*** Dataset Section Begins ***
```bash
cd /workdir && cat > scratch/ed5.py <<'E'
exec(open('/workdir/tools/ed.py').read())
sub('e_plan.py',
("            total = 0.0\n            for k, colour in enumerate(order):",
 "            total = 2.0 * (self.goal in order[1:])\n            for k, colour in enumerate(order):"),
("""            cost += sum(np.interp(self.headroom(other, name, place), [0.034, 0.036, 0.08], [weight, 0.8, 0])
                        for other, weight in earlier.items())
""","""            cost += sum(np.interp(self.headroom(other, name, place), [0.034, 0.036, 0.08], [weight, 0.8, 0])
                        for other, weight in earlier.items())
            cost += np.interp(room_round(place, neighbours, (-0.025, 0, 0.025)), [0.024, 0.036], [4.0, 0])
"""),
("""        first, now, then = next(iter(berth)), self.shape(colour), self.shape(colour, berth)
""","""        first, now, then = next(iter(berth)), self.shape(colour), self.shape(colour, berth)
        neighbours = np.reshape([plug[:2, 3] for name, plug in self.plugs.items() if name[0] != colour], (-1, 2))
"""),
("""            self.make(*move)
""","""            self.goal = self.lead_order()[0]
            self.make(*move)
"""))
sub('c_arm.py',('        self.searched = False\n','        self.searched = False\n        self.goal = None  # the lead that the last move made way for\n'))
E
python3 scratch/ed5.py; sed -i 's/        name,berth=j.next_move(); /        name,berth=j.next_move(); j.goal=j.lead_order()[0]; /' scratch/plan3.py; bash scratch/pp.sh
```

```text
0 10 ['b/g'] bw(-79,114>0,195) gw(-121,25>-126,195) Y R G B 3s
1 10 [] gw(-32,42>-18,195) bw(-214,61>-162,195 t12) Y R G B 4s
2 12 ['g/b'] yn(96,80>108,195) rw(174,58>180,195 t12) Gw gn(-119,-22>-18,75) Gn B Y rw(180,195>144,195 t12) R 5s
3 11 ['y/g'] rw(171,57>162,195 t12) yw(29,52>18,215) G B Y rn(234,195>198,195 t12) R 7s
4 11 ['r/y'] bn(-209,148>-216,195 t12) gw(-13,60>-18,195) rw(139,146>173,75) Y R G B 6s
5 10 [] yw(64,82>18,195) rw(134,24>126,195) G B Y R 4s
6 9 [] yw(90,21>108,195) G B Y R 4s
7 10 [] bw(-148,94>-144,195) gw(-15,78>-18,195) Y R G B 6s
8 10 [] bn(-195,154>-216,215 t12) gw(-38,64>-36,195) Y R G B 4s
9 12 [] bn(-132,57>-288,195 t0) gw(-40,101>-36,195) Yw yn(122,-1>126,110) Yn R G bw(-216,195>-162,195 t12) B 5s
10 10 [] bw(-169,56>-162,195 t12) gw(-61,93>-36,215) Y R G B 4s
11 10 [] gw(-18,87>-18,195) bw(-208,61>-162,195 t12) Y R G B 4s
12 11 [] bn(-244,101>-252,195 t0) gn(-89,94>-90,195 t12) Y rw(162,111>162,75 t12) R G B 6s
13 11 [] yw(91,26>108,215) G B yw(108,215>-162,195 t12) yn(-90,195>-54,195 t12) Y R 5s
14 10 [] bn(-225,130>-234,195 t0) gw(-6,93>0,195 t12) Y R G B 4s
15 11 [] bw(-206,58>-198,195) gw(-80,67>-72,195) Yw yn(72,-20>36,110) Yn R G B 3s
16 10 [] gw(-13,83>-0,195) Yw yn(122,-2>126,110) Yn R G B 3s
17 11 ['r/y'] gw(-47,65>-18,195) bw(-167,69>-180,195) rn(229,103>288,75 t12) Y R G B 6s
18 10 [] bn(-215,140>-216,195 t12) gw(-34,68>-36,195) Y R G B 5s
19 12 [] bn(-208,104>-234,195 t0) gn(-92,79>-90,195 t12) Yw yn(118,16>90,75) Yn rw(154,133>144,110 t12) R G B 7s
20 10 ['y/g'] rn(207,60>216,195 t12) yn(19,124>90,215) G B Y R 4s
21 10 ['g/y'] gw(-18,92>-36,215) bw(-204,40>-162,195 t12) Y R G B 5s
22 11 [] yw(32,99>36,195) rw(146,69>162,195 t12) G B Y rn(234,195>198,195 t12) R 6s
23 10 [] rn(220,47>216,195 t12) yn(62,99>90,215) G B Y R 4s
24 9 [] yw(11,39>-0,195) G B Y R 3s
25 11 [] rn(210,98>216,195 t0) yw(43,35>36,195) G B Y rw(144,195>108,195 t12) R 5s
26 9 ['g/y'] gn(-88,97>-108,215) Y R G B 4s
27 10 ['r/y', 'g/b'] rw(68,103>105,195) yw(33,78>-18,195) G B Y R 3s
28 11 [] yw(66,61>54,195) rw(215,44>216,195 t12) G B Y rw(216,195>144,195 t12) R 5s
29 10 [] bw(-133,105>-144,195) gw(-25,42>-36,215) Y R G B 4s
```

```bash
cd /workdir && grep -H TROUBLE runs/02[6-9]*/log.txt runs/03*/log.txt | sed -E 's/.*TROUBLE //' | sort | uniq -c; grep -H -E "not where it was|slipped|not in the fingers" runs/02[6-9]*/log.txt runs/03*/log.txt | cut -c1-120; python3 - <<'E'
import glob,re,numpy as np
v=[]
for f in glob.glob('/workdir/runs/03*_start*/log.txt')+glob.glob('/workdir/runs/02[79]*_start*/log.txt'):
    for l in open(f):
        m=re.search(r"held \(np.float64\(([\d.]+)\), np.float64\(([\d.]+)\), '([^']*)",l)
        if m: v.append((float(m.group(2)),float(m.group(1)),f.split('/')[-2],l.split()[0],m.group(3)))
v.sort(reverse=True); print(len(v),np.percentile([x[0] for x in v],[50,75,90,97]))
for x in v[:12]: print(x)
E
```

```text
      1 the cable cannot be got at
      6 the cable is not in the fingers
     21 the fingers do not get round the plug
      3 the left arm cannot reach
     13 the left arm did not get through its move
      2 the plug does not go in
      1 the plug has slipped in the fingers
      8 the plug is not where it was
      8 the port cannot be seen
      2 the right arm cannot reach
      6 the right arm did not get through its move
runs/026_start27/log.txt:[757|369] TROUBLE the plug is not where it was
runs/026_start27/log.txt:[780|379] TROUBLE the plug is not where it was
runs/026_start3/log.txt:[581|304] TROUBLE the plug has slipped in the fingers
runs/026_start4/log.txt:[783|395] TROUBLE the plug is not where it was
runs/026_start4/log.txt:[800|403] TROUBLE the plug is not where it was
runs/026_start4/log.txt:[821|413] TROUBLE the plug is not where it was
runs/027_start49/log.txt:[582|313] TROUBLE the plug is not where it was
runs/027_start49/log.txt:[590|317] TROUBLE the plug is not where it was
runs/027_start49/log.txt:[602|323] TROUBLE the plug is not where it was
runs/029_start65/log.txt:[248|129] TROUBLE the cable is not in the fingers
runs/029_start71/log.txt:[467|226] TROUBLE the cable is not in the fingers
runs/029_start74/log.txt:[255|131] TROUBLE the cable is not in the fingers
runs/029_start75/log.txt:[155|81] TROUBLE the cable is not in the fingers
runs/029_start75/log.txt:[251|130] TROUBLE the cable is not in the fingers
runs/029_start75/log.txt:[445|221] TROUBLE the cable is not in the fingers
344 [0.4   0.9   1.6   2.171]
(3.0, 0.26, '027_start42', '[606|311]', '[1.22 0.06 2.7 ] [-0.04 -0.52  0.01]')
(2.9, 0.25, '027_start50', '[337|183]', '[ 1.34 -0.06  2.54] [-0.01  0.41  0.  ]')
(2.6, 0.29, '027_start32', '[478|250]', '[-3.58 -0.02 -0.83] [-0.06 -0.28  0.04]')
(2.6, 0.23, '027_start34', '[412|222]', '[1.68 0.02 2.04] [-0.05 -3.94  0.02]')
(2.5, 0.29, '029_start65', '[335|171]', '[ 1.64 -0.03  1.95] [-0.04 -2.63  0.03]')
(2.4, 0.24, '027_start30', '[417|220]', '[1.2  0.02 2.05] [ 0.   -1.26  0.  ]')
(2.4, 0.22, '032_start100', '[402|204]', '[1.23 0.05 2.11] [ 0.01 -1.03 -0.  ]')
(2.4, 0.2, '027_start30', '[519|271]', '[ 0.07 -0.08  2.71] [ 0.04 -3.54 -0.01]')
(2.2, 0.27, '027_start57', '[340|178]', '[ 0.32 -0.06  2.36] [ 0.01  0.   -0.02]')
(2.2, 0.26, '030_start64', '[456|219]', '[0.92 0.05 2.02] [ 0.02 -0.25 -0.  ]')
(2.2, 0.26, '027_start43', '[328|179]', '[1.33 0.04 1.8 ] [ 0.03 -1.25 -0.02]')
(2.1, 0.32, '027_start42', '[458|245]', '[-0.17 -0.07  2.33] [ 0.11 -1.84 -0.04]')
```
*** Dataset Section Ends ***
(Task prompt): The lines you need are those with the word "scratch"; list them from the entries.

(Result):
cd /workdir && cat > scratch/ed5.py <<'E'
python3 scratch/ed5.py; sed -i 's/        name,berth=j.next_move(); /        name,berth=j.next_move(); j.goal=j.lead_order()[0]; /' scratch/plan3.py; bash scratch/pp.sh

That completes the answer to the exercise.